Replacing white blocks with physical properties and the purple tower with consciousness, to understand this point is to see it is impossible for any entirely physical machine (such as a computer) to become conscious. As well, we must be careful not to fall for any verbal smokescreen the physicalists may deploy in their defense, such as calling consciousness emergent. Once the problem is properly understood, calling consciousness emergent doesn’t solve anything. It just relabels the mystery.
As philosopher Joshua Rasmussen has pointed out, the stuff of non-sense (meaning, stuff that is non-sensing) is simply the wrong material to create the stuff of sense: like trying to build a prime minister from prime numbers, it’s just not going to happen. The (quantitative) amount, shape, and speed of—call whatever the fundamental stuff physicals are committed to “dust”—is irrelevant to giving dust any (qualitative) sense or feeling.
From there, just as there is a construction problem in generating sense from nonsense, there is no less a construction problem in getting rationality from a nonrational base. To have rational thought we need thought that is based on reasons and sight (experience with reality). Dust is not like that—at least not according to physicalists. So, even if we could (per impossible) spin around enough dust to produce a thought—i.e., “there is a blue turtle”—it is impossible to see how that could ever be a rational thought, since it is based neither on reasons nor sight.
So that is one (not insignificant) issue. Given physicalism there is an impossible construction problem that prevents consciousness from being produced from any merely physical state, including computer states.
But we can go further and argue, as Edward Feser and James Ross have, that:
Everything physical is particular.
However, some thoughts are universal.
Therefore, some thoughts are not physical.
The first premise is uncontentious because every physical thing is restricted to this or that particular instantiation. There is, for example, this triangle drawn on this chalkboard and there is that triangle drawn on that chalkboard, but never do we encounter in the physical realm triangularity as such.
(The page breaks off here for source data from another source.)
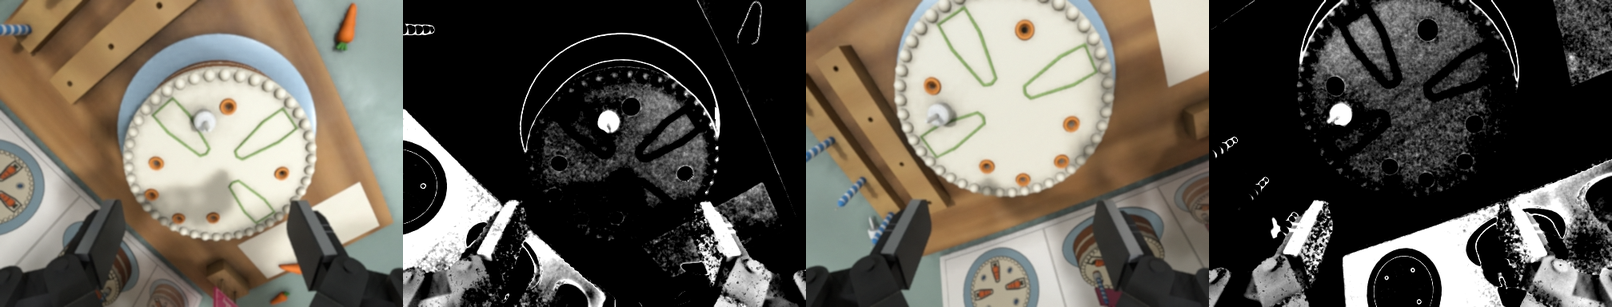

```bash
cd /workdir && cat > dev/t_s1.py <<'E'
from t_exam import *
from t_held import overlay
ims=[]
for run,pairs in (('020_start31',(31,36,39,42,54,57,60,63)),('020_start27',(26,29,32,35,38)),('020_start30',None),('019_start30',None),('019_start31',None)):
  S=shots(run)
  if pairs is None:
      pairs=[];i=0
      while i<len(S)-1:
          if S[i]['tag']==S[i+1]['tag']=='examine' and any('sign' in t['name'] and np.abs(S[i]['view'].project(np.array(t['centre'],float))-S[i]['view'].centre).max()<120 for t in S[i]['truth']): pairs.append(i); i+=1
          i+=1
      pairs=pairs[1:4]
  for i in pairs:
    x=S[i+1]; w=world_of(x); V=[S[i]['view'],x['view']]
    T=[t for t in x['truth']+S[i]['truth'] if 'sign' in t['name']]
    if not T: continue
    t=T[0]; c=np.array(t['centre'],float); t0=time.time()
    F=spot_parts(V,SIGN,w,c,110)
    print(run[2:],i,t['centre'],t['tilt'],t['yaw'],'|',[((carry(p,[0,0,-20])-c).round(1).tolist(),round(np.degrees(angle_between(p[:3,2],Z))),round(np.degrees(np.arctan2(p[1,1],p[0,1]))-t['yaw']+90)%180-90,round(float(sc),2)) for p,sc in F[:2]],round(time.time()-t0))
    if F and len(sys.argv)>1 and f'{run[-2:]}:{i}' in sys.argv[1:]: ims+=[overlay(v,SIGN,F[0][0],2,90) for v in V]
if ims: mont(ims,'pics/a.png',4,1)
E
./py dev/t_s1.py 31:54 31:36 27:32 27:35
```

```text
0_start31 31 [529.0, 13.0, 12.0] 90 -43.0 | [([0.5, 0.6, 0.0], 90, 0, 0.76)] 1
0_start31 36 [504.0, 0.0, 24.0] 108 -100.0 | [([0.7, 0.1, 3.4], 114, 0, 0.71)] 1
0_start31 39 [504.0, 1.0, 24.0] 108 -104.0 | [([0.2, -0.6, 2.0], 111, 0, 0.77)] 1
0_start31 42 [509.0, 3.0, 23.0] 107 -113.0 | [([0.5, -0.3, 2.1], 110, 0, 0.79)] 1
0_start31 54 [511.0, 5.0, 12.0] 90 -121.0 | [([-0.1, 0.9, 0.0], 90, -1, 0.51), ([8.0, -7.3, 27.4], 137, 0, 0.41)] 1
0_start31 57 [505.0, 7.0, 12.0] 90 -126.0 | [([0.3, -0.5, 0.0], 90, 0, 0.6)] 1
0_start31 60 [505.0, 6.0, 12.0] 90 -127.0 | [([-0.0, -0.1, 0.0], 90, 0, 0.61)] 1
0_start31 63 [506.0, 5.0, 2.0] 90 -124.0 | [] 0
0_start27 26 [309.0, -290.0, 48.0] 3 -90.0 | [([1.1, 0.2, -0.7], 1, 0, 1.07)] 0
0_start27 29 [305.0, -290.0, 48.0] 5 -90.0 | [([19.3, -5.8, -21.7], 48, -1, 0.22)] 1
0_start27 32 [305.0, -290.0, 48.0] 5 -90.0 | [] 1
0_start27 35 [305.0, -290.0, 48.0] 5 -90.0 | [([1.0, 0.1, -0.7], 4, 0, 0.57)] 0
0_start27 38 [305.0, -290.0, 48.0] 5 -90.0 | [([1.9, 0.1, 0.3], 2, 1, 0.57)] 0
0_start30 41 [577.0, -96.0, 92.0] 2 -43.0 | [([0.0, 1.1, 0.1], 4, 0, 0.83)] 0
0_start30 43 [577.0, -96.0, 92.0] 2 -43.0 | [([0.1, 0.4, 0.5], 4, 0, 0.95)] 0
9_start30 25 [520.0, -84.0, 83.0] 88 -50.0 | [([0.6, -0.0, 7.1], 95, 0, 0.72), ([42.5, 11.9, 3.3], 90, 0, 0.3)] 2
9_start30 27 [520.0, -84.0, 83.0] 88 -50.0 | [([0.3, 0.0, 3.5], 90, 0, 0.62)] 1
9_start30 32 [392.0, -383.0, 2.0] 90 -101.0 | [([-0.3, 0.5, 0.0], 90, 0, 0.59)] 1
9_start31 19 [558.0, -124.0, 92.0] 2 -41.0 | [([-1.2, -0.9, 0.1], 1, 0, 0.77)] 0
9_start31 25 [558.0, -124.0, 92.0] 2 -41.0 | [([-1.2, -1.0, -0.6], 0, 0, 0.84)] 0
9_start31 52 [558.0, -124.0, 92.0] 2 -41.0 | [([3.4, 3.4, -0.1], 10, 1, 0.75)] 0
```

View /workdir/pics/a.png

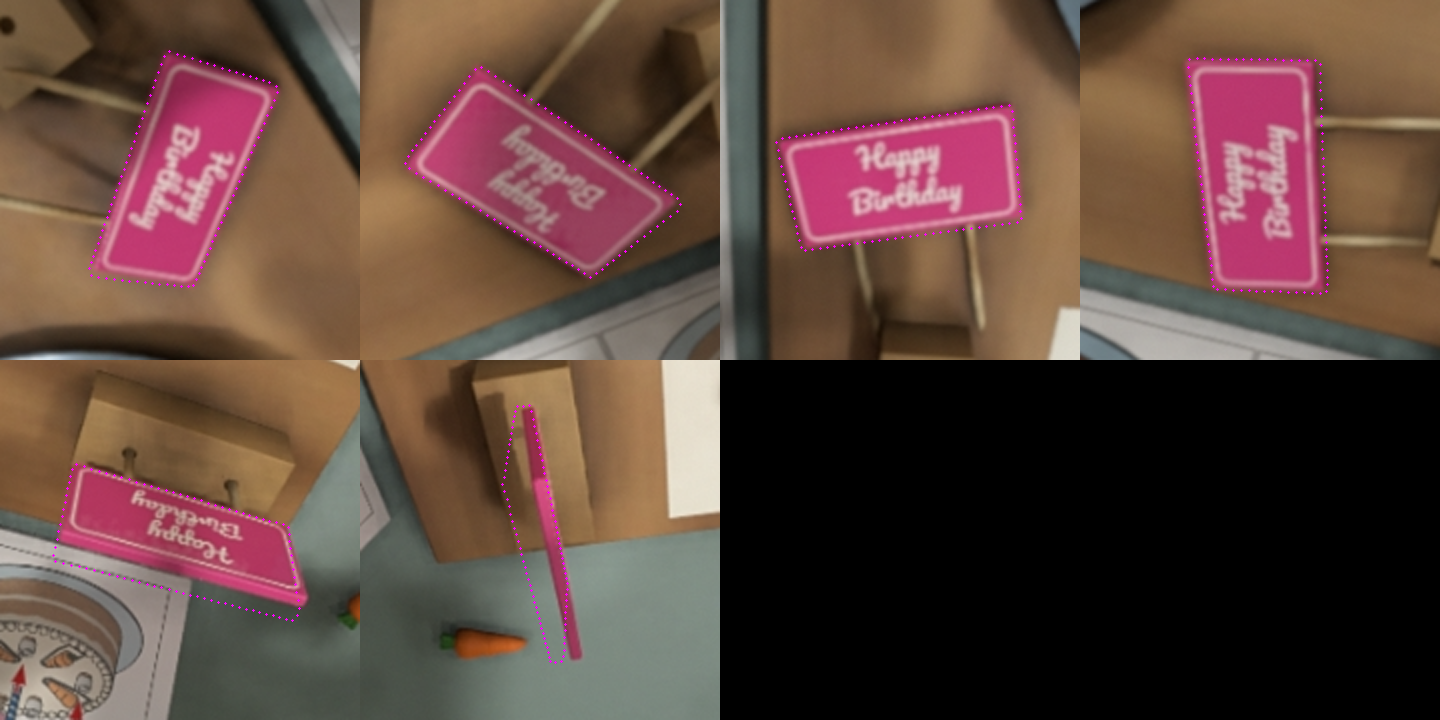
Further, every physical thing in relation to its universal characteristic—for example, every triangle in relation to triangularity as such—is always to some degree imperfect (less than perfectly straight sides, etc.), however precise the tools are we use to draw it.
But we can entertain the concept of triangularity and not rely on any restricted mental image to do so, because such images will always be particular and therefore not universal (and to some degree imperfect). We grasp what triangularity is, and this grasping transcends the physical because everything physical—including brain states—is particular. Thus, one is not reducible to the other. Hence, at least some of our thinking cannot be entirely physical. Because our thoughts are something no physical thing can be (universal and determinate or exact in conceptual content) our thoughts cannot themselves be physical.
The conclusion of this argument—of which we have provided only a hasty overview—carries through to refute the simulation hypothesis, because whatever else computers are capable of, they are not capable of conceptual thought. But if computers cannot produce conceptual thought, they cannot produce beings such as us.